ビジネス&テクノロジー

クラウドを利用するテレワーカーのためのリモートアクセス保護

投稿者 Lior Cohen | 2020年4月20日

多くの企業が現在、事業継続性と運用継続性を維持する目的で、テレワーク、テレラーニング、リモートの生産性向上ソリューションを急速に導入する過程にあります。しかし、そうした企業は、運用面で不要なコストを発生させることなく、リモートアクセスサービスを提供することも目標にしています。また同時に、既存のビジネスおよび運用モデルと同等レベルのセキュリティを維持する必要があります。有用性が重視される場合はもとより、ビジネスが好調であったとしても、その実現には複雑なプロセスが伴う可能性があります。

リモートユーザーがコアネットワークやデータセンターリソースにリモート接続する際に通常使用されている接続以外にも、組織はリモートユーザーに提供しなければならないものがあることが、このプロセスをさらに複雑にしています。クラウドでホストされるアプリケーションの数も増えていることから、組織はコアネットワークを介してアプリケーションを提供するのではなく、アプリケーションにセキュアなリモート接続を直接提供することを検討する必要があります。ダイレクトに接続することでネットワーク負荷が軽減されるだけでなく、ユーザーエクスペリエンス全体、中でも高帯域幅または遅延の影響を受けやすいアプリケーションのユーザーエクスペリエンスを向上させることができます。

しかし、すでにリモートアクセスソリューションを導入していても、あるいはリモートアクセスソリューションの構築 /拡張の最中であっても、アプリケーションへのリモートアクセスの需要が急増すれば、パフォーマンスとセキュリティの両面で以前とは異なるトラフィックパターンが否応なく現れ、対処が必要になります。こうした傾向は、通常はリモートで(例えば、普段オフィスで作業しているユーザーグループからは)アクセスされないアプリケーションにおいて特に顕著です。こうした新たな発見により、世界中に置かれているデータ(クラウドおよびオンプレミスのデータセンター)に一貫したセキュリティ体制を提供し、同時に、高まる需要に対応する優れたパフォーマンスと柔軟性を実現するリモートアクセスソリューションの必要性が明らかになっています。

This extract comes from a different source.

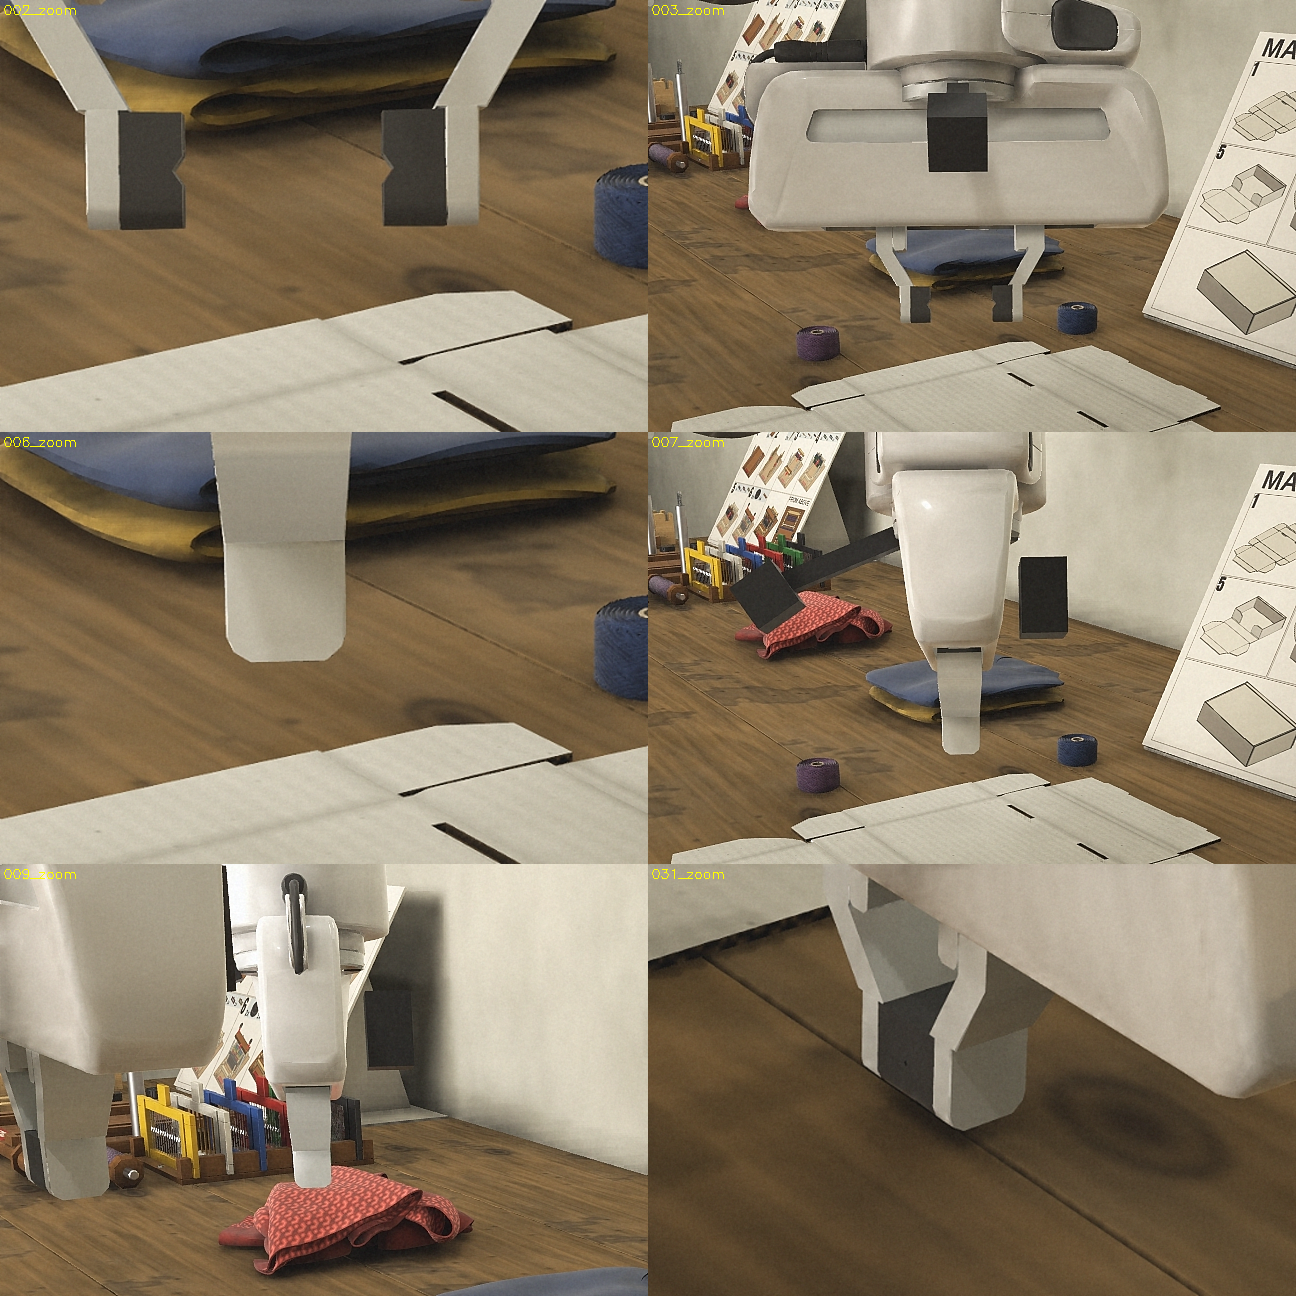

すべての導入形態に対応する1つのセキュリティソリューション

リモートユーザー向けに大規模なVPNソリューションを導入するには、熟慮が必要です。単純にアクセスできるようにするだけでなく、属性、セキュリティプロファイル、およびユーザーが必要とするコンテンツとリソースに基づいてユーザーをセグメント化するといった作業は、一次的なタスクです。また、リソースへの特別なアクセスを必要とするユーザーを特定する必要があります。

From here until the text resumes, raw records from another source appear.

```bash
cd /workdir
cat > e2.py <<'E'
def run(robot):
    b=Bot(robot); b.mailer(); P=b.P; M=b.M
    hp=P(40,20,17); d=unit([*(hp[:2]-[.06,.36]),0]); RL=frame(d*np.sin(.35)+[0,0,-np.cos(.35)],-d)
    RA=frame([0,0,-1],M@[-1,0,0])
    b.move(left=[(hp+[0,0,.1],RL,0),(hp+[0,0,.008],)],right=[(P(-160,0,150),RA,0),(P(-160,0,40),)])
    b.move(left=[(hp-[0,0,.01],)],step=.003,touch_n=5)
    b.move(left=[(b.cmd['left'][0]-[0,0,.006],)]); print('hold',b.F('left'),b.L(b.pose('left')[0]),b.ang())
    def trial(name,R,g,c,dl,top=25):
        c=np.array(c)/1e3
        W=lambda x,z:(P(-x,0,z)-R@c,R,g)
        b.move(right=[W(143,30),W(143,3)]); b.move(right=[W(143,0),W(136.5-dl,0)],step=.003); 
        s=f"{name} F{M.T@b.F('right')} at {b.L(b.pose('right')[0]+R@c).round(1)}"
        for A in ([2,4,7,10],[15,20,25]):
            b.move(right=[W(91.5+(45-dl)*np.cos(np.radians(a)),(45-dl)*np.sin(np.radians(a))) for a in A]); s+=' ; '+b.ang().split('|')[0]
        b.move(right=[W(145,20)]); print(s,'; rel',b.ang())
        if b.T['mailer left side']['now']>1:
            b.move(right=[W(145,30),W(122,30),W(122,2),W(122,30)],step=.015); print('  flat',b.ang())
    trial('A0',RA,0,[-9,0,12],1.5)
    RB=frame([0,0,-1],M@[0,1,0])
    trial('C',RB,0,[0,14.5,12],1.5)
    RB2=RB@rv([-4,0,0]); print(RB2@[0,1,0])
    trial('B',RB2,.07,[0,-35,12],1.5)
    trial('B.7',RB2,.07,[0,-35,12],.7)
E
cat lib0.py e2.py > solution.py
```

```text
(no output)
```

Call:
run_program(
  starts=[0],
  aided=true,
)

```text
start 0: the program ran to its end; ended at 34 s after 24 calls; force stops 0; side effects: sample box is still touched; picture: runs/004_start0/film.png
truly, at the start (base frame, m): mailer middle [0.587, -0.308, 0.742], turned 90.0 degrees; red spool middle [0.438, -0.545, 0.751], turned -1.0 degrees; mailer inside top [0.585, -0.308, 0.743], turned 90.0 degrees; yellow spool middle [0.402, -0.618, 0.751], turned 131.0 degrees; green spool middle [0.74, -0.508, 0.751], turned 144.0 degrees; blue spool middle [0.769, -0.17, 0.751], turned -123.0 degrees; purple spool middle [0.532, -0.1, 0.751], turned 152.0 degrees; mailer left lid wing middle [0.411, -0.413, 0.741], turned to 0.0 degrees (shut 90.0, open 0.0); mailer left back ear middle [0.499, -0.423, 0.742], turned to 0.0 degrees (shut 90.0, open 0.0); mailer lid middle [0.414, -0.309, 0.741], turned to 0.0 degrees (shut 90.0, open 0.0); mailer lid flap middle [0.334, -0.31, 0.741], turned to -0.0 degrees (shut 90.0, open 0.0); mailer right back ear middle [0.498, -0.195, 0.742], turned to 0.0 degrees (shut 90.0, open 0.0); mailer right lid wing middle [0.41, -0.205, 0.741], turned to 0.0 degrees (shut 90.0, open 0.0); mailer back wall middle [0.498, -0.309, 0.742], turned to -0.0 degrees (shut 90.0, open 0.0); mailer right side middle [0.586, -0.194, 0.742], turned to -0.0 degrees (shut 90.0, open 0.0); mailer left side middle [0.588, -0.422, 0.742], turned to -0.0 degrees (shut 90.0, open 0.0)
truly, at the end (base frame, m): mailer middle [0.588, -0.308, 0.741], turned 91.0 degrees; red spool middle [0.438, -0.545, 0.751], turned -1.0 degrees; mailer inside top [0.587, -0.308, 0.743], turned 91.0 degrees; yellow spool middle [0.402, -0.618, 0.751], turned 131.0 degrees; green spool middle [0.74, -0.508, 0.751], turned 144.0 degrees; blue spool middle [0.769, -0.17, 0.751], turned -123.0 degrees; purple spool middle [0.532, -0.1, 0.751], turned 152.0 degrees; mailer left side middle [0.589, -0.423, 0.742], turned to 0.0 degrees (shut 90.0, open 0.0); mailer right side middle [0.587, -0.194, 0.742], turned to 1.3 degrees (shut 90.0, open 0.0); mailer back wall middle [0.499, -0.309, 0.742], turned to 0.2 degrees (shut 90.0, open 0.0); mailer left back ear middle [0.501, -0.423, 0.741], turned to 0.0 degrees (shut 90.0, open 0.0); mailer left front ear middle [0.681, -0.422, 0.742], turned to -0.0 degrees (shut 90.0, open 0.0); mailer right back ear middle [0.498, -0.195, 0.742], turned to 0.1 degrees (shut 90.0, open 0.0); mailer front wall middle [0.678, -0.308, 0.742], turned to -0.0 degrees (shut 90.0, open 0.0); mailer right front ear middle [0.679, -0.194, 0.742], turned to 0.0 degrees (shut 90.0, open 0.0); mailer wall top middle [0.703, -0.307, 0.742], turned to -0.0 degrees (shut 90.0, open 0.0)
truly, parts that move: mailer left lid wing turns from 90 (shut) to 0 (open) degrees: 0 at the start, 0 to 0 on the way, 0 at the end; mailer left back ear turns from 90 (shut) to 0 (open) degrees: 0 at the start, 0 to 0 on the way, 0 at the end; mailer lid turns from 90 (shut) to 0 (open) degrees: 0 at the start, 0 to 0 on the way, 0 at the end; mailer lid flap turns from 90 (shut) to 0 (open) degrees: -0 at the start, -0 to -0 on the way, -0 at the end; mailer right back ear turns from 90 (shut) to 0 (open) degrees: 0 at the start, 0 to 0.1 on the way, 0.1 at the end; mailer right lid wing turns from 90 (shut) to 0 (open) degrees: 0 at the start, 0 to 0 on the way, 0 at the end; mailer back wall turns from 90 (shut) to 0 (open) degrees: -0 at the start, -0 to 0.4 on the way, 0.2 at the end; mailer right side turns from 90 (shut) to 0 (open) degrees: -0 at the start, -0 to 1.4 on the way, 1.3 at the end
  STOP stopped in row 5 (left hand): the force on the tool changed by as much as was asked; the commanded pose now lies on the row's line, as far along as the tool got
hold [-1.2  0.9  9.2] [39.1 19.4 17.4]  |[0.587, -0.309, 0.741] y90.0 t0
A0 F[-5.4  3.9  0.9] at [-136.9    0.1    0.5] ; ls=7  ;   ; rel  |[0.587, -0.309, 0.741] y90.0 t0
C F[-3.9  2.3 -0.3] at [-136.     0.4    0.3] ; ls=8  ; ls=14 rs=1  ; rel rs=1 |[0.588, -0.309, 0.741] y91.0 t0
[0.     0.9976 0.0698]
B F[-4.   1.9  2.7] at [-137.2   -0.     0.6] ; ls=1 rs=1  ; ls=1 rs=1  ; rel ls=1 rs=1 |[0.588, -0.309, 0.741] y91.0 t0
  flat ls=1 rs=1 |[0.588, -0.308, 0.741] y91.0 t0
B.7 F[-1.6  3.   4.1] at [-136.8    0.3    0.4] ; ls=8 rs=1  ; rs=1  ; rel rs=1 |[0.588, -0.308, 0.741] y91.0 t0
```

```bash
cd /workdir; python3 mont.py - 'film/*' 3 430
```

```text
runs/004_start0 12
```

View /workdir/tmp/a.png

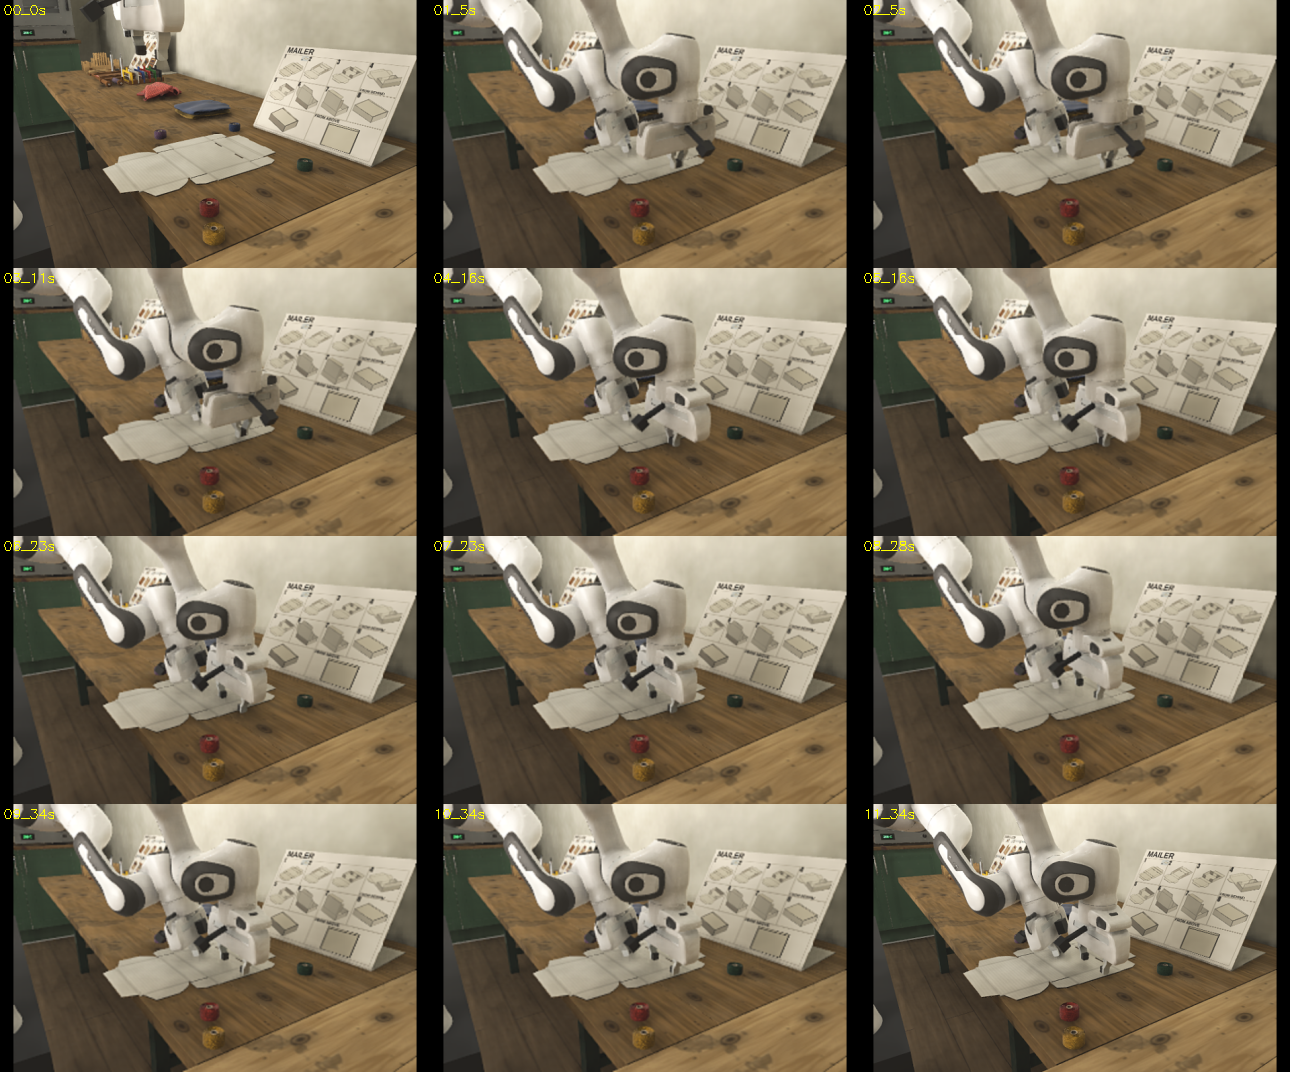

システム管理者、ITサポート技術者、緊急時対応の担当者など、企業リソースに高い権限でアクセスでき、複数のパラレルなIT環境におけるオペレーションが可能なパワーユーザーはどの従業員でしょうか?システムへの特権アクセスを持つ管理者、サポート技術者、事業継続計画において提携している主要パートナー、緊急時対応の担当者、経営陣など、取り扱いに厳重な注意が必要な機密情報を処理したり、企業の機密情報に高い権限でアクセスしたりする従業員はどうでしょうか?また、拠点ベースのアクセスを必要とするユーザーはどうでしょうか?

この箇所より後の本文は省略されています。